Part of that fact makes me sad. Stadium Plaza and Clark Avenue were the grounds where I formed lifelong friendships and an especially good bond with my dad. It also cultivated my now lifelong love affair with baseball and, more specifically, the baseball community. I used to go over articles I’d read in the Post-Dispatch the morning before games with my dad. Later, I would spend a lot of time seeing what my friends (both internet and non-internet) were saying about the events taking place on the field. Not cherishing and holding onto all of these memories tightly feels like a failure in some ways.

But I also feel an overwhelming sense of gratitude that I had the opportunity to forget so many of these memories. I was (and still am) immensely privileged that my family and I can afford tickets to so many games. My burgeoning recognition of said privilege bloomed in the hazy memories of live Cardinal baseball, especially in the context of American sports’ growing political landscape.

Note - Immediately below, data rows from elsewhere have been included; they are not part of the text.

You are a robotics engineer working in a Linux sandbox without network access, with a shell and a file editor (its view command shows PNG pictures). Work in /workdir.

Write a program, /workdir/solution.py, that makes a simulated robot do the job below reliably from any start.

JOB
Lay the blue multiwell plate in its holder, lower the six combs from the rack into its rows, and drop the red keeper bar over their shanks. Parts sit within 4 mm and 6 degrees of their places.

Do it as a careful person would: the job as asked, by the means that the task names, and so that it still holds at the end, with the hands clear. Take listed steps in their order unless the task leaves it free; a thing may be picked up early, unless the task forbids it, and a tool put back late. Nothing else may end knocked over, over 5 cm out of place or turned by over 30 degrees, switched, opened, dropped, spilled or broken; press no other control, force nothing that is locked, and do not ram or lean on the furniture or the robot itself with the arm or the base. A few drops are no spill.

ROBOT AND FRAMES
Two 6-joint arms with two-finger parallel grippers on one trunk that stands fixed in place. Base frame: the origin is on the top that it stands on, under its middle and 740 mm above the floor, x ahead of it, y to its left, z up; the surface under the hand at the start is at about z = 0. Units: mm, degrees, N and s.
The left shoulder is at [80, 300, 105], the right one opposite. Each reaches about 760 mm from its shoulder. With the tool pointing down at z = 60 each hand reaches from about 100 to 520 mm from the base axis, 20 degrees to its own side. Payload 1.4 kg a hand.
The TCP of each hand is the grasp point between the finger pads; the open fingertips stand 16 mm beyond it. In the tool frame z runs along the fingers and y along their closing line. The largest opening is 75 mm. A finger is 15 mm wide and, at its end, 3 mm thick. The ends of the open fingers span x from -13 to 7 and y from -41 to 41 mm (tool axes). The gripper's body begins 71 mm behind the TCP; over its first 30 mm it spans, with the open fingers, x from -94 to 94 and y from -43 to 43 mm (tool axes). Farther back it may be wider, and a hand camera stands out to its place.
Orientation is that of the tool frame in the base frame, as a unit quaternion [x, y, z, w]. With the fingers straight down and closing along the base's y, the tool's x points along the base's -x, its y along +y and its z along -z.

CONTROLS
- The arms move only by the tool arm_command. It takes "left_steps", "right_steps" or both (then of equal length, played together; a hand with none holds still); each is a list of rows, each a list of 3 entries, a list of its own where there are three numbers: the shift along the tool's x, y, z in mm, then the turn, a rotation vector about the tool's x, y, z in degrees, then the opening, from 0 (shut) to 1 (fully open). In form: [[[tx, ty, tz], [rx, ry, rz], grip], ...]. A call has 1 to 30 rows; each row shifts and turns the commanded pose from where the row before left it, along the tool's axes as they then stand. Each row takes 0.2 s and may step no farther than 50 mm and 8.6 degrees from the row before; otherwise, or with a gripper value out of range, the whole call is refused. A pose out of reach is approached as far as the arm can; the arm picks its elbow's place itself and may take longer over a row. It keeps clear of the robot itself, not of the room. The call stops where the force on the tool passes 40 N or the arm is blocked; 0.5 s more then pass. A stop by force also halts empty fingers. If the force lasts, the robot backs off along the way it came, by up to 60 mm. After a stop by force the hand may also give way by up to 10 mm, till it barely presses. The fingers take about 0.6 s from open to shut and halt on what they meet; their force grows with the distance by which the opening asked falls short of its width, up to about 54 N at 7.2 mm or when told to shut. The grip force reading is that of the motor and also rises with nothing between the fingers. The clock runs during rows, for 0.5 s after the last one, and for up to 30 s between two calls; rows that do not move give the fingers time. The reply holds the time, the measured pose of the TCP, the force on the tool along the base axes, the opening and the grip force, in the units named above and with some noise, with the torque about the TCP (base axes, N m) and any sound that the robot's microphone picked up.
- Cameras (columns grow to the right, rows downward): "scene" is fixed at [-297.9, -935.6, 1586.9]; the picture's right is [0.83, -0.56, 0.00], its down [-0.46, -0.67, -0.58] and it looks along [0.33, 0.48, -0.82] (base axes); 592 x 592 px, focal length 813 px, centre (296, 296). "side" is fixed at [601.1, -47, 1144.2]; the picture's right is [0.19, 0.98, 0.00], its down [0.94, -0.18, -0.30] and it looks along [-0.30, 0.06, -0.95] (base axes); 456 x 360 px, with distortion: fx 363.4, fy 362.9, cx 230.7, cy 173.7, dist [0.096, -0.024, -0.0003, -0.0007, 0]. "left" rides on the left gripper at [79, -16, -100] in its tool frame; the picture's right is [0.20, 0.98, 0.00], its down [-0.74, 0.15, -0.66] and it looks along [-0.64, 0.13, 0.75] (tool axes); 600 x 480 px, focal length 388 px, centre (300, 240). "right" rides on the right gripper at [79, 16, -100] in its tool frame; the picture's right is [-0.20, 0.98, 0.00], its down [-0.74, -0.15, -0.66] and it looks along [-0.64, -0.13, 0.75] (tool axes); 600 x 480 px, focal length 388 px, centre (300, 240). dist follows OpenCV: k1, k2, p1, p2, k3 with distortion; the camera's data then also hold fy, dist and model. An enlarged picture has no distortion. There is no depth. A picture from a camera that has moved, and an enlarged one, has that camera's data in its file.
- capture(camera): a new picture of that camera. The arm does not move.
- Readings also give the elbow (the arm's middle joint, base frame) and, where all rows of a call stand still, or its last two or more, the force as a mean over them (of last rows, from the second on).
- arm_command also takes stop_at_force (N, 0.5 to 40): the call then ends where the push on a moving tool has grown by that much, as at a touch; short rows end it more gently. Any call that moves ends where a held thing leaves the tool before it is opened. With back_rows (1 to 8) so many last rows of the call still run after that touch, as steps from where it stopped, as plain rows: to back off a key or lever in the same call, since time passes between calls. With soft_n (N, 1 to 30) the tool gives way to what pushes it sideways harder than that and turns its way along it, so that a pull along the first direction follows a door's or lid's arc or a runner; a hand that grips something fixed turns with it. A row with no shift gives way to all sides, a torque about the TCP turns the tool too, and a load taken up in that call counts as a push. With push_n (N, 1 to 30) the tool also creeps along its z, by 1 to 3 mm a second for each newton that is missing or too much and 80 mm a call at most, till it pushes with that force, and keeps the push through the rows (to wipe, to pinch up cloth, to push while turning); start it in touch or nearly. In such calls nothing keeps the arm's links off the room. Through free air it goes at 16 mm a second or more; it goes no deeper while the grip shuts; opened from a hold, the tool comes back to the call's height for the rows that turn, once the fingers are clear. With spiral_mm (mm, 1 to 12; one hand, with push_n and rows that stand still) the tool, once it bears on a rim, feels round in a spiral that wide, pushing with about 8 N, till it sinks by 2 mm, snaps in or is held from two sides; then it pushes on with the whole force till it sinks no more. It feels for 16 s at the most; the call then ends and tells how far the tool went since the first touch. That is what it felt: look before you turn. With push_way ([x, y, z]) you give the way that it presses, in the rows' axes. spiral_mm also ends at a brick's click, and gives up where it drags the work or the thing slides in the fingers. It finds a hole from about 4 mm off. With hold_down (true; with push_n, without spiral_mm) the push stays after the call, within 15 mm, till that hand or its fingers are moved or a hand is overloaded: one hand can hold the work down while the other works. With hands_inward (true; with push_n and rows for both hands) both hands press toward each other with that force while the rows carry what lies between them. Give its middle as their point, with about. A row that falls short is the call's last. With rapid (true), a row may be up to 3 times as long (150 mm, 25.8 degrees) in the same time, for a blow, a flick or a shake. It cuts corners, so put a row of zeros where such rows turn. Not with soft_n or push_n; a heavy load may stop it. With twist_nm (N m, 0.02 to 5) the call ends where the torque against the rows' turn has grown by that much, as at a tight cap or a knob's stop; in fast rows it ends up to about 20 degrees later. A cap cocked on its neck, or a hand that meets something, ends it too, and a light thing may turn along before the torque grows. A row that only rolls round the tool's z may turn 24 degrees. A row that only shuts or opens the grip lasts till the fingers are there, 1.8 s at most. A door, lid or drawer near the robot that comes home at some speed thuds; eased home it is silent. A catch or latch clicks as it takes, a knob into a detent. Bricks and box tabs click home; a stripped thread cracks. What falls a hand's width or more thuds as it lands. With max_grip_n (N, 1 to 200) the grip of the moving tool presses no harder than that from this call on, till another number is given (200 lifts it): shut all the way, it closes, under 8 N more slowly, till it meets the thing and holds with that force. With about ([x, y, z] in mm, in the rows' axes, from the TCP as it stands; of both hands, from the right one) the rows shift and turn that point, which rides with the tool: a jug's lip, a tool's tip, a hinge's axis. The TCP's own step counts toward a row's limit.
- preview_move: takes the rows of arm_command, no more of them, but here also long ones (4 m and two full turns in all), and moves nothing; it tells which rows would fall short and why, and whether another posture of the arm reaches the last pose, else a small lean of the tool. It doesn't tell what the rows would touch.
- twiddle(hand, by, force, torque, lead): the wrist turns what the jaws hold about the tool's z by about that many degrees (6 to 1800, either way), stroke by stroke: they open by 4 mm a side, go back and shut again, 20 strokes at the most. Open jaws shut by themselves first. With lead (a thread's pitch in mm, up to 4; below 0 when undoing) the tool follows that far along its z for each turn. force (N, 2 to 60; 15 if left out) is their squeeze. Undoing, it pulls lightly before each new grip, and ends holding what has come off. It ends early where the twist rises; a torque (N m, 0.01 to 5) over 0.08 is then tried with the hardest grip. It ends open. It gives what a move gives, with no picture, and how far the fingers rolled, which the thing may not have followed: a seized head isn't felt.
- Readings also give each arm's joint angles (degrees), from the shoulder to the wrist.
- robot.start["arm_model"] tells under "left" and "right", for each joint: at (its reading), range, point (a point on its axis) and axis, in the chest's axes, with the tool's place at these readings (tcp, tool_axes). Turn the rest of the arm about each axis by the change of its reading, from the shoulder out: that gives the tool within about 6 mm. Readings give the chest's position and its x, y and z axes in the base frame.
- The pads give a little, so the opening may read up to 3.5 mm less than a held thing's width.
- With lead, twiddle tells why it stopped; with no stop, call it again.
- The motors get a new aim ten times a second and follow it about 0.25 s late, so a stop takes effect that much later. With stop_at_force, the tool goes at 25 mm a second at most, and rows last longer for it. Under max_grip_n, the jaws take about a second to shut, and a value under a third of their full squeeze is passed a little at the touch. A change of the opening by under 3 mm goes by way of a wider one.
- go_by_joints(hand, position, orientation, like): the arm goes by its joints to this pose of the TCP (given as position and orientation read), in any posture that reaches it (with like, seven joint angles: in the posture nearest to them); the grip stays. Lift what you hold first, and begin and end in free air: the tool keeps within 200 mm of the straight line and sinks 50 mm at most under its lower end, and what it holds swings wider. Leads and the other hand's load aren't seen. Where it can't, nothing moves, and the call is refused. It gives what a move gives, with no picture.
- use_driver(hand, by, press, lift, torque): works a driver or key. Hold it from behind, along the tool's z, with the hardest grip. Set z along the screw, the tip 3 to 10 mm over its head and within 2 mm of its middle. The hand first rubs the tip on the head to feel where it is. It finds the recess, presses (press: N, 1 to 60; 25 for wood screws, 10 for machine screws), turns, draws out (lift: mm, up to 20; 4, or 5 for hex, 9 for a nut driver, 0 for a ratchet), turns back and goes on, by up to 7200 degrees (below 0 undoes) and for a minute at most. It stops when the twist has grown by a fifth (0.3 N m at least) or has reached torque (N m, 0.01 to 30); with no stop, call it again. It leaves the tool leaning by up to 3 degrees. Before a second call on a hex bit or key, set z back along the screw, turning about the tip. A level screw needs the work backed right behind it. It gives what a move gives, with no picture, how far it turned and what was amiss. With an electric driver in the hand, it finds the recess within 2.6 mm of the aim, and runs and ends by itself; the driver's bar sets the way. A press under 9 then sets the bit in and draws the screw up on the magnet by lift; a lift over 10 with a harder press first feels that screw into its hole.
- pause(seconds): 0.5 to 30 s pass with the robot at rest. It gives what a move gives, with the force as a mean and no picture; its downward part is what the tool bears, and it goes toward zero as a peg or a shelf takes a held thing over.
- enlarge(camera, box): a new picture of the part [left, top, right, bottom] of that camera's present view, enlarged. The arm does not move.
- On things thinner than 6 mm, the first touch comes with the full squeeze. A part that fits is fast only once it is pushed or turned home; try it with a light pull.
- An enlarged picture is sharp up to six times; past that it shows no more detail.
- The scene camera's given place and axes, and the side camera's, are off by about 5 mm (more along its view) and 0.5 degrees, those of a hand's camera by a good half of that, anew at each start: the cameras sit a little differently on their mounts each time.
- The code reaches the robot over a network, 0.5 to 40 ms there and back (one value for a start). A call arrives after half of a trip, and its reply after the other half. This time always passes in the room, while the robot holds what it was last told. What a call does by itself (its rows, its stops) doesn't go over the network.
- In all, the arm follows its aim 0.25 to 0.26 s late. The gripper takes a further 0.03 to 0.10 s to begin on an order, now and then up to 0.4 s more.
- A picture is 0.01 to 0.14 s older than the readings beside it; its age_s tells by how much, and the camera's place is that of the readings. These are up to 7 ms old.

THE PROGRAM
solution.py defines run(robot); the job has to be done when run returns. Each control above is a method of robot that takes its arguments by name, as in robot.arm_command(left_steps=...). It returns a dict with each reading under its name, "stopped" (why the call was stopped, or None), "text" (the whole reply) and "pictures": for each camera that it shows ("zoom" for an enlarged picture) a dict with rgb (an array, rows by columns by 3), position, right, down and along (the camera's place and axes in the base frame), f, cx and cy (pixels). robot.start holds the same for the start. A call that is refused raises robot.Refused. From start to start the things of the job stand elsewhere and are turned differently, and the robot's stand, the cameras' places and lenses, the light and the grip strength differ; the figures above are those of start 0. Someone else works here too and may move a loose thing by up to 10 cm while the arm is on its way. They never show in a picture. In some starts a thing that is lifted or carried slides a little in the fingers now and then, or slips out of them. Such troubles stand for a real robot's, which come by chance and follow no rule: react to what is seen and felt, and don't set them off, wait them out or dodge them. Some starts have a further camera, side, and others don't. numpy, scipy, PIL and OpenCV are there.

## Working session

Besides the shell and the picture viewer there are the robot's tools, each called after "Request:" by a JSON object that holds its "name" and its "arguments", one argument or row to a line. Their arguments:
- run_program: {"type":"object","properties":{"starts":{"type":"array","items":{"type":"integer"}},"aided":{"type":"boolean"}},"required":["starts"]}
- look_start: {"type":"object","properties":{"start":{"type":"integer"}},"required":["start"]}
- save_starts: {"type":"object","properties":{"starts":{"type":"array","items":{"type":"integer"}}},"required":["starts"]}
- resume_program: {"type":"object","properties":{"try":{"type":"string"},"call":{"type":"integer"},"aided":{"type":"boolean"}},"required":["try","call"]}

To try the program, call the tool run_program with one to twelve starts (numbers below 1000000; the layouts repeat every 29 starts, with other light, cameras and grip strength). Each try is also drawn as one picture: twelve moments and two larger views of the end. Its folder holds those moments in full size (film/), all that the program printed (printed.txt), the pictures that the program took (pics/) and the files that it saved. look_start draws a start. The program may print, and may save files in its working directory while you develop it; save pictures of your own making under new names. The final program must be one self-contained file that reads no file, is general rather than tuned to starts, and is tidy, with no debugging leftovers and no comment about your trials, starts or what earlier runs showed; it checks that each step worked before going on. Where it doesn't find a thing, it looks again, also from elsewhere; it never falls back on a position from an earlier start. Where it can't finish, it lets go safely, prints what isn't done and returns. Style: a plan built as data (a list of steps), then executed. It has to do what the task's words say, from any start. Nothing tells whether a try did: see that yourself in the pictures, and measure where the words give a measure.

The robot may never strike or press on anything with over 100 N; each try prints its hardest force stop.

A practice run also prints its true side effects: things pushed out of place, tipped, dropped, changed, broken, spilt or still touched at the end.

In summation, I have more memories of Cardinal games than many people ever will, and I’m immeasurably happy that I remember the things I do. I’m encouraged to hold onto the things that stand out, and I feel free to let go of the things that don’t.

And so it all goes back to April 22, the day the Cardinals beat the Cincinnati Reds 9-2 (I had to google the final score.)

Here’s what stands out:

  • Kolten Wong hit a home run, which I was very excited about as a long-time Wong fan.
  • Paul DeJong also hit a home run which effectively put the game on ice.
  • I was sad Carlos Martinez or Adam Wainwright (my favorite pitchers) didn’t start, but seeing a solid Miles Mikolas was a nice consolation prize.
  • Tommy Pham sat out, so I didn’t get to show off my “Phamtastic” shirt.
  • I got to eat my traditional two hot dogs. When I was young, I was a “just ketchup” kid. I’ve since graduated to ketchup, mustard, and diced onions.

There are quite a few other details, but I really have to dig to get to them. And in time, I’m sure those will be lost to the giant ball pit in my head as well.

In a way, it feels a little disappointing. I thought my last Cardinal game as a Missourian, and the slipping feeling of familiarity that comes with the several yearly trips, would be just as memorable as David Freese trotting the bases in October 2011, or maybe as bitter as hearing Red Sox fans’ vociferous chants after sweeping the Cardinals away in 2004.

But I suppose this is the way it should have been: just a normal trip to the ballpark like any other one. Nothing particularly memorable, save maybe the fact I walked away with a winner. Maybe my next trip to Busch – my first back from my new east coast home – will feel like I hoped this one would: a familiar, but special, return to the place where a healthy portion of identity was forged.

Or maybe the next visit will feel the same, two hot dogs and all. Either way, I’ve learned to treat every one of them as special. That’s not exactly something I can remember, but it is something I can hang my Cardinal caps on.